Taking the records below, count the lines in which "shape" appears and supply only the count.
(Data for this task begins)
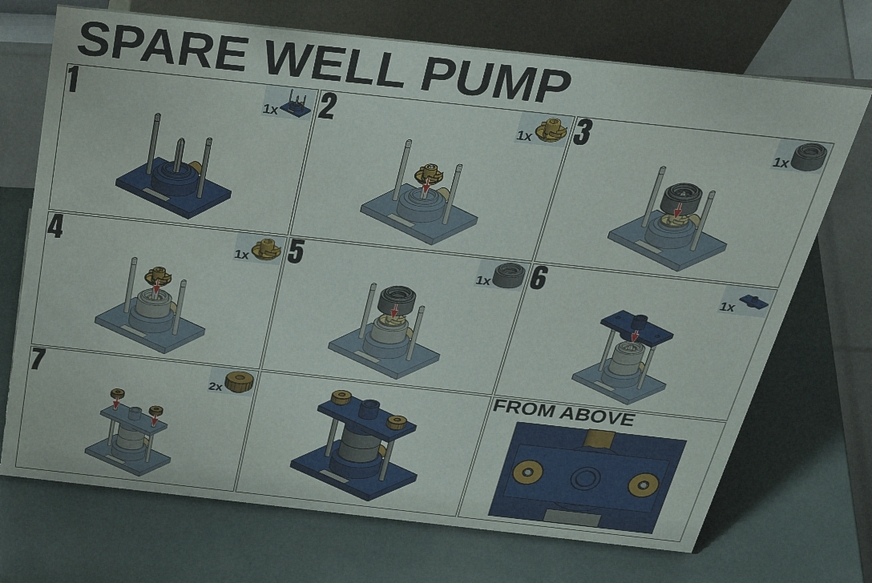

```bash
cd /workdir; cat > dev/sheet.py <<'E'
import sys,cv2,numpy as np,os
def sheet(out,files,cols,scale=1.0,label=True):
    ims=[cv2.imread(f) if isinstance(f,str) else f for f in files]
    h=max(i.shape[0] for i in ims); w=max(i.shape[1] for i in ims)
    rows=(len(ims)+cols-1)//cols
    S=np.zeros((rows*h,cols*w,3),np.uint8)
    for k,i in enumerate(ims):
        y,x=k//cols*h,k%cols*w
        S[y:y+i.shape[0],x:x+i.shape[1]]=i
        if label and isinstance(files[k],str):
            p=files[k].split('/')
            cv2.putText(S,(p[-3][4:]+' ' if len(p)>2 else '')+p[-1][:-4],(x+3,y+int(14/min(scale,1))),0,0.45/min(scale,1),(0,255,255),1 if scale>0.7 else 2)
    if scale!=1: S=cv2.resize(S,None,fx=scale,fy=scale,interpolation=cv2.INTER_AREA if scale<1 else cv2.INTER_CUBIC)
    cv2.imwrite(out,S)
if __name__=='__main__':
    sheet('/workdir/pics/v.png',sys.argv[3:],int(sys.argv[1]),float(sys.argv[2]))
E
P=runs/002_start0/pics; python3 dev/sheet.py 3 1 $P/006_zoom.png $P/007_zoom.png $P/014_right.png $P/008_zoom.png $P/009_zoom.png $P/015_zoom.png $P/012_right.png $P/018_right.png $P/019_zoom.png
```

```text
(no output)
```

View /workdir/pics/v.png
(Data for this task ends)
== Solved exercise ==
2